One answer that Scott and I are just starting to play with is that any Republic, any relationship, is held up (at least in part) by the currencies it trades in.

By “currencies” we mean not just monetary currencies, like dollars and euros, but all the things that parties to a bargain widely decide have value. Such things are more commonly called “virtues” or “norms”, but it can be helpful to think of these things as currencies instead, because — like money currencies — they only have value when we buy into them. But when we talk about them as norms or virtues, sometimes people mistake them to be hegemonic rules of behavior: restrictions imposed upon us without our approval that therefore limit our freedom.

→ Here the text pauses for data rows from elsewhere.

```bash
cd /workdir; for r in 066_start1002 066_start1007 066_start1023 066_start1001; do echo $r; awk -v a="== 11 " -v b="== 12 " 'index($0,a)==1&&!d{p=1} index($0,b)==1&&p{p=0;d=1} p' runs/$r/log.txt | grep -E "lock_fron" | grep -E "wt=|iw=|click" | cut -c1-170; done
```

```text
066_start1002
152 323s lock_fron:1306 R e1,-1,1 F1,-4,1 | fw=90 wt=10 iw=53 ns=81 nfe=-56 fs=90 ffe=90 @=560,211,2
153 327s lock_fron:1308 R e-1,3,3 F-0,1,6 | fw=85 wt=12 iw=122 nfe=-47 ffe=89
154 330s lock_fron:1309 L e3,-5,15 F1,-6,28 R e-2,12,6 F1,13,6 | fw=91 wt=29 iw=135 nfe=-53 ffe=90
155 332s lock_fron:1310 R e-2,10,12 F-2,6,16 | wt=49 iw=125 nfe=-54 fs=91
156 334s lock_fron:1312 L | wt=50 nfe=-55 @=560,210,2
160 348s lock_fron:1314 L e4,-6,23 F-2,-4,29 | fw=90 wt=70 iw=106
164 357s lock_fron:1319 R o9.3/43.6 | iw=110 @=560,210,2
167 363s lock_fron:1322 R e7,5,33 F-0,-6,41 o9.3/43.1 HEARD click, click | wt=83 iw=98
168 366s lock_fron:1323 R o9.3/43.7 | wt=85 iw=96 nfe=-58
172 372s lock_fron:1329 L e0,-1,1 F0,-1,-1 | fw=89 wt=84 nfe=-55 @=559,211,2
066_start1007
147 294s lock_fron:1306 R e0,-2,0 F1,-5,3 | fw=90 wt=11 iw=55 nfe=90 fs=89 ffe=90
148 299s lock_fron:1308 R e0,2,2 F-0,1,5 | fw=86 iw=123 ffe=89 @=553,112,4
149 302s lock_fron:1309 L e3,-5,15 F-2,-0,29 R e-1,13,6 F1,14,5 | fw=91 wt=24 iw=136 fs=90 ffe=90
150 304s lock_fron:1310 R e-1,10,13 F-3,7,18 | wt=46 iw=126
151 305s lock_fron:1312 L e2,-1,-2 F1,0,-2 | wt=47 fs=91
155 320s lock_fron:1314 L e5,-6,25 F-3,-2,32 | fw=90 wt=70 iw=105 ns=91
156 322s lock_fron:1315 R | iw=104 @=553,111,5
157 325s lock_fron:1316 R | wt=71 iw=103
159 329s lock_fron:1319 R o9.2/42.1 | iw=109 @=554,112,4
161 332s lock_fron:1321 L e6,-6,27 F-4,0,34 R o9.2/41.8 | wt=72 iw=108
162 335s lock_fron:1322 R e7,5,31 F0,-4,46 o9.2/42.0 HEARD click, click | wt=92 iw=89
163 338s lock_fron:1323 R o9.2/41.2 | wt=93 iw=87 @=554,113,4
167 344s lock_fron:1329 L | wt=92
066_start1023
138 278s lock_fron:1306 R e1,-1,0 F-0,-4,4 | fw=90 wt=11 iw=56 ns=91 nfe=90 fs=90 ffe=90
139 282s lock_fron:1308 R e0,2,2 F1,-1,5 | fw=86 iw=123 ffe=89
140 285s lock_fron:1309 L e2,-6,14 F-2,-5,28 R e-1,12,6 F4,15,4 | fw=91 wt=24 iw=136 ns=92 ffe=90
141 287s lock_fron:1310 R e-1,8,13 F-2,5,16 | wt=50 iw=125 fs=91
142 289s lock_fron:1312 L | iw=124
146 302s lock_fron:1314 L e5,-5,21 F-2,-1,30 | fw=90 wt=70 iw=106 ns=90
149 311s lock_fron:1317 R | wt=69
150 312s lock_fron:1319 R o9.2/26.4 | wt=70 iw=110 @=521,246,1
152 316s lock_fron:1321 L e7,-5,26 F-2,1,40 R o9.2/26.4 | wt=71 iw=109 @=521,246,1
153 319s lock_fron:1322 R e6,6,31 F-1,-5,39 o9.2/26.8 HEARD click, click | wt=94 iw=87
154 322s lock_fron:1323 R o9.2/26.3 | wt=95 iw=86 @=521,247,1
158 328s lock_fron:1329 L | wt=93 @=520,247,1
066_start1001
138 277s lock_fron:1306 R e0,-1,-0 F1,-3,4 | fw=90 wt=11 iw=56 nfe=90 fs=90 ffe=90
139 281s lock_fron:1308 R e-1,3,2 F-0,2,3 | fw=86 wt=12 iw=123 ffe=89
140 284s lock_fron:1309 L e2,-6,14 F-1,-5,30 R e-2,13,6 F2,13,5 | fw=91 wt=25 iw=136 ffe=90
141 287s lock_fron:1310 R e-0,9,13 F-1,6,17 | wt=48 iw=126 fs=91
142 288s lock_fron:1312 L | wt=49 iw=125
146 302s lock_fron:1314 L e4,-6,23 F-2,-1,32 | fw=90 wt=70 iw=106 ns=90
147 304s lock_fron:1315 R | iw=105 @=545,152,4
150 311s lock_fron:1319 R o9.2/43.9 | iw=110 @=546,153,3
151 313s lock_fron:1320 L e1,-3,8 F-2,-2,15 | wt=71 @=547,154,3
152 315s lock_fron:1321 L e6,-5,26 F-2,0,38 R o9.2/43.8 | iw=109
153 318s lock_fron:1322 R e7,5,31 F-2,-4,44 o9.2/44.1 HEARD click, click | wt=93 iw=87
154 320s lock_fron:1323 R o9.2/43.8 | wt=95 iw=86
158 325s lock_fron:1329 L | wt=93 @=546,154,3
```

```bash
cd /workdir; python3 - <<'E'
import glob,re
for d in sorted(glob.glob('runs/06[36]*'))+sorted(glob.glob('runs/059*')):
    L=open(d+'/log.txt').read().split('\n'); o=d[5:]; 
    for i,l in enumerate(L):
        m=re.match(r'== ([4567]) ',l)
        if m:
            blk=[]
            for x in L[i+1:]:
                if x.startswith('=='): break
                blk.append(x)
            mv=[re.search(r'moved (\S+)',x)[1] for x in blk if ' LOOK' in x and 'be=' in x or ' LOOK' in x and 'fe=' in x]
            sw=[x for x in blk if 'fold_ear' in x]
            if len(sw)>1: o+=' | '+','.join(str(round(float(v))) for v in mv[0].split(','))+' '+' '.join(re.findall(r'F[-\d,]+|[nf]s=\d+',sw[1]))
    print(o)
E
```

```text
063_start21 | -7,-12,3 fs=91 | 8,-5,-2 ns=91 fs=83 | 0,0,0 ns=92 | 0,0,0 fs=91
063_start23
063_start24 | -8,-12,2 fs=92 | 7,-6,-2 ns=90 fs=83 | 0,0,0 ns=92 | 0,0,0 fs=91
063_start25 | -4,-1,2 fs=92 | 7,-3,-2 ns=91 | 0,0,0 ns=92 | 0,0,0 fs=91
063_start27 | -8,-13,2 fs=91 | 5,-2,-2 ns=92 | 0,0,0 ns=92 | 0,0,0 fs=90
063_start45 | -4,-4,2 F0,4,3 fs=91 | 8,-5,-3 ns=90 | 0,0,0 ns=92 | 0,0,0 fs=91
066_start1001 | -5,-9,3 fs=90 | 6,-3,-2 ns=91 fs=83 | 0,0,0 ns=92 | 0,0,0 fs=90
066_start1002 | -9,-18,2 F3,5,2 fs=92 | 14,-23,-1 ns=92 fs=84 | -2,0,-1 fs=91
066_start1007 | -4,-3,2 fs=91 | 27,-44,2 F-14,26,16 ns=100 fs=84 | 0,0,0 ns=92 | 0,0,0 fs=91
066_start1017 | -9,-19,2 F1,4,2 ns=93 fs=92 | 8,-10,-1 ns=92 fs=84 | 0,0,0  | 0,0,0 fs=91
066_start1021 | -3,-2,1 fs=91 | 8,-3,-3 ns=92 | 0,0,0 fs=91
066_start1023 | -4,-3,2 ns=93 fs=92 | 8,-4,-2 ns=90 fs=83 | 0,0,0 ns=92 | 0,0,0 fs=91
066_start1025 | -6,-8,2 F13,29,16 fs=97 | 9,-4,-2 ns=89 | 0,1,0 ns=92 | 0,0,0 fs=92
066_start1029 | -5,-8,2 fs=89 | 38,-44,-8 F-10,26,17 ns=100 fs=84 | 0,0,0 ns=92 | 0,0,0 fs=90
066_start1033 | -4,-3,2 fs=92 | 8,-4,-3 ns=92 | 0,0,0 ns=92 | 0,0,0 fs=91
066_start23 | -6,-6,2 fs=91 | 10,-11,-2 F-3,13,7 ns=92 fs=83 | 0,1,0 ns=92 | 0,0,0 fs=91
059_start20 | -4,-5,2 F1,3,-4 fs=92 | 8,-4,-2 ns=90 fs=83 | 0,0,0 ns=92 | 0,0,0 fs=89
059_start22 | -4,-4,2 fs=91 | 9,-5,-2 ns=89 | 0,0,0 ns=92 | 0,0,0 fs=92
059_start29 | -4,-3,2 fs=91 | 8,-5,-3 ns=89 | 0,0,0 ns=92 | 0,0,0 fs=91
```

When certain pundits and politicians deride “political correctness” (e.g., saying Happy Holidays instead of Merry Christmas), they’re invoking this latter way of thinking, so that audiences chafe at the constraint. The pushback is to tell audiences, “No, no, no — inclusive speech is a political currency, and it has as much value in your pocket as it does in mine. Unless we all stop using it, in which case we’re both poorer.”

In ancient Rome, one of the major currencies in use was civic honor. If you were a good Roman citizen, you accrued civic honors, and you could trade that political currency in all sorts of ways, in all sorts of public situations, to your benefit. In the book Mortal Republic: How Rome Fell Into Tyranny, the historian Ed Watts traces how that political currency became devalued. A virtue-rich political culture in which citizens had the habit of asking “Why?” before performing any public action eroded into a virtue-poor, permissive culture that had a habit of asking “Why not?”

As it turned out: civic honor was a vital currency that helped hold that particular society — the Roman Empire — together. Oops.

I suspect that the list of vital currencies is specific to each society. Say there’s a marriage whose main currency is honesty. If one partner cheats on the other but then admits it, maybe that crisis will ultimately lead to some kind of renewal to the couple’s original bargain. If instead fidelity is the primary currency they trade in, then maybe their crisis ends in collapse because one party has stopped trading in it.

Maybe one way to judge whether we, too, are headed for collapse or whether we instead can trust that we are somehow on a path of renewal is to take a good look at our currencies in use. We can try to determine which ones matter most to our social bargain, and ask: are those currencies being devalued, or revalued, or holding their value steady, as a result of this upheaval?